I screamed. He ducked. I covered my whole self with the quilt. I laughed, horrified, nearly suffocating under the duvet. Almost burst into tears. Peeked out from beneath the quilt again. The window was empty. Had there really been someone there? Oh god. A new level of humiliation. I would never forget the look on his face—a mix of lust (I hoped) and horror (more likely). He’d been freckled. Dirty blond hair. I could feel myself blushing from head to toe. When I got up the nerve, I strode to the window, wrapped in the comforter, and wrestled the resistant, dusty blind down into submission before dressing myself with nunlike modesty. Maybe they’d kick me out of Winloch before we even got to the inspection.
Ev returned an hour later, moss tangling her locks. She smelled like a child who’d been playing in the forest, and her face bloomed with a smile she was doing her best to hide.
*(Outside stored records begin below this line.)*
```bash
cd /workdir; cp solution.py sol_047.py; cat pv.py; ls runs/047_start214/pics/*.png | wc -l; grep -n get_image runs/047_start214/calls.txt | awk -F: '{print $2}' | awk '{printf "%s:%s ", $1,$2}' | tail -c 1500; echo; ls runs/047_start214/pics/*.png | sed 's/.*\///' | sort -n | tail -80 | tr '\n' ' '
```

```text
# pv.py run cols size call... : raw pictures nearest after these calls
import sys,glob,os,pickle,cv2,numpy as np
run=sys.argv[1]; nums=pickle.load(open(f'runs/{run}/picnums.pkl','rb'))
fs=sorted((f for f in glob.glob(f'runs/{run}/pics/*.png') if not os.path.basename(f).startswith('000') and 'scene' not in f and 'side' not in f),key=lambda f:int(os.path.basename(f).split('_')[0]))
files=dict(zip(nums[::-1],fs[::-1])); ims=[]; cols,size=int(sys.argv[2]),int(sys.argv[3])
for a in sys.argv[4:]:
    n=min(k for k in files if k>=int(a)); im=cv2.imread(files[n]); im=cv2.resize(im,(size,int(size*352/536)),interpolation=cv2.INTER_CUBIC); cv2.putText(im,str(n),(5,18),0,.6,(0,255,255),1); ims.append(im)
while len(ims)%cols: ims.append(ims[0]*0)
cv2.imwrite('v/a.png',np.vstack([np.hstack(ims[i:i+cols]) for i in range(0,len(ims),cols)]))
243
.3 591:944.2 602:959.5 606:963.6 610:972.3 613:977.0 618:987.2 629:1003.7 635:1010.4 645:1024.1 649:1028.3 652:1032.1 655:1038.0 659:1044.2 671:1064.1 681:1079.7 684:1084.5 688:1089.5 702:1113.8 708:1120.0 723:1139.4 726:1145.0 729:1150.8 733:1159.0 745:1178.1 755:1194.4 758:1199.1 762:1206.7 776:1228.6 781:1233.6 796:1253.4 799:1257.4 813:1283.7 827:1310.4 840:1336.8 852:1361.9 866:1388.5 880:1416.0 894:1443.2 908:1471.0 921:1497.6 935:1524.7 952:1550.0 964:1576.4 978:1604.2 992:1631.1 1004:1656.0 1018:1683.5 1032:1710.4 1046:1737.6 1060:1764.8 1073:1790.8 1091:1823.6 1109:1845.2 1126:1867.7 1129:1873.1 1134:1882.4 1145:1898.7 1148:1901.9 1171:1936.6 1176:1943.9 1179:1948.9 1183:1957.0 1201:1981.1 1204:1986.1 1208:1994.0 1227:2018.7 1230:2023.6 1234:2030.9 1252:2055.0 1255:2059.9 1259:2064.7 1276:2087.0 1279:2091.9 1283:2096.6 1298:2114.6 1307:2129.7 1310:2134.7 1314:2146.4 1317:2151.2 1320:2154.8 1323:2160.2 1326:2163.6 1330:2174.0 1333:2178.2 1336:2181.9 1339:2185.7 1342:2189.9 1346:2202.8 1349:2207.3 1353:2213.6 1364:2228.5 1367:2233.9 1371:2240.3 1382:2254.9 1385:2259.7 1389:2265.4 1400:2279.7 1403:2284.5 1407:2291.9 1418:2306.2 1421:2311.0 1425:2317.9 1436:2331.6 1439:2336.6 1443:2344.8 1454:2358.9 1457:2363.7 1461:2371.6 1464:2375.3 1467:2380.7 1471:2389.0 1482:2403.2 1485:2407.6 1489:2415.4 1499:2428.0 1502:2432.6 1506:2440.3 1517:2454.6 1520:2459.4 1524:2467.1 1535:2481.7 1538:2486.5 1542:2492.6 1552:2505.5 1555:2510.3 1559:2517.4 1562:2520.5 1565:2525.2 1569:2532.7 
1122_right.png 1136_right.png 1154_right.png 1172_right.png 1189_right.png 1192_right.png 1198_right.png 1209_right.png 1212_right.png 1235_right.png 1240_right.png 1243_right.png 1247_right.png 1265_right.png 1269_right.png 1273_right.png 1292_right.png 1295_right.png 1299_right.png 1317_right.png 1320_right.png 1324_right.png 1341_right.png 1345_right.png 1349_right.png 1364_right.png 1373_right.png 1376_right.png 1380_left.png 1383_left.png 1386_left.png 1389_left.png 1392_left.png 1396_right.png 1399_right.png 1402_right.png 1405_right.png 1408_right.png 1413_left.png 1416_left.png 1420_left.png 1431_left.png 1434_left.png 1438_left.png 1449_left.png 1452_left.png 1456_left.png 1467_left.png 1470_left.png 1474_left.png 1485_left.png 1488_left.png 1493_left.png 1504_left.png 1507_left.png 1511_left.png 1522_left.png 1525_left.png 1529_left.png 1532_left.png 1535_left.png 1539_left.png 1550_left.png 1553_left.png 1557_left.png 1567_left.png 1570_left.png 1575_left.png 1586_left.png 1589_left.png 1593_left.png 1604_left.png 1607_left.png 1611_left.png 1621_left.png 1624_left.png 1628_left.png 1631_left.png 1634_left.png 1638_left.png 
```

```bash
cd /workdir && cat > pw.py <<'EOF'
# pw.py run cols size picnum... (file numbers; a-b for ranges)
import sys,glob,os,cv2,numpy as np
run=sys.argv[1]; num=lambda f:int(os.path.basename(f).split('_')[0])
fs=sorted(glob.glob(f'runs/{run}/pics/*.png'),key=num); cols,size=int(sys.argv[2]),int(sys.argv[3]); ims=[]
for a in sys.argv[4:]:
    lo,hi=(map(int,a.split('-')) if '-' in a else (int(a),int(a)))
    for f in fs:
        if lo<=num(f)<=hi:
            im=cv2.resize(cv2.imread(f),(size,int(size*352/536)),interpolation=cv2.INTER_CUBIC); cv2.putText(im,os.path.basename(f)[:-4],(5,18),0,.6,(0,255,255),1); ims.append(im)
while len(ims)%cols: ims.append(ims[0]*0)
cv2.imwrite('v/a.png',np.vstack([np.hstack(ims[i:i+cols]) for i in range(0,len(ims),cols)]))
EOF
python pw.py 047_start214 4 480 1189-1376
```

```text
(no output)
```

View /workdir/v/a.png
Eager for distraction, I offered to cook, but she insisted I sit at the oilcloth-covered kitchen table and let her do the work for once, a dubious allowance, since I knew that she could hardly boil water without setting the kettle on fire. As she bustled about the white metal cabinets, art deco refrigerator with a heavy, ka-thunking door pull, and dirty seafoam-green linoleum curling up at the edges, my fingers traced the repeating, once-vibrant pattern of blackberries and gingham that had protected the table during someone else’s breakfasts, lunches, and dinners.
The kitchen had once been the short part of the L that made up the porch, and it retained the casement windows from its earlier life as a sunroom. Because the waist-to-ceiling panes overlooked the Bittersweet cove, what might have been a gloomy room glittered, making it the most beautiful spot in the cottage. But I resisted the view, keeping my back to the woods and water, remembering, with fresh embarrassment, the feeling of that man’s eyes upon me. He was out there, somewhere. What was to keep him from telling? The hairs on the back of my neck stood on end.
“Galway said he met you this morning,” Ev mentioned, casually clicking on the stove’s pilot light to heat the green enamel percolator set on the back burner. My pulse began to race. That man in the window was the only person I’d seen all day. Did she know? Had he told her? Had she read my mind?
“He’s pretty awkward,” she said apologetically. She glanced at me for a moment, catching the expression on my face. “Was he awful to you?”
“What’d he say?” I managed to squeak.
Ev rolled her eyes. “Galway doesn’t say anything unless it serves his own political gains.” I breathed a sigh of relief as she babbled on. “Don’t worry, he’s only coming up weekends.” She rolled her eyes conspiratorially, as if I had any idea what she was talking about. “Now you know firsthand why he’s terrible with women,” she chirped, as I resolved simply never to see Galway again, whoever he was, while Ev went on to tell me how ill-equipped her brothers were for any kind of love, even though two of the three of them had managed to find wives. But Galway would be a bachelor forever, although she was almost positive he wasn’t gay, he seemed extremely hetero to her, mostly because he was an asshole, and if she was going to pick one of them to be gay she would have picked fussy Athol, although Banning was such a pleasure seeker (this is how I gathered, with horror, that Galway was her brother)—and then she served me a burned scrambled egg and lukewarm, bitter coffee, rendered drinkable only after I added a healthy slug from a dented can of condensed milk found on the shelf above the sink, and gave dictation on the provisions and products we would need John to pick up in town for the coming days of cleaning.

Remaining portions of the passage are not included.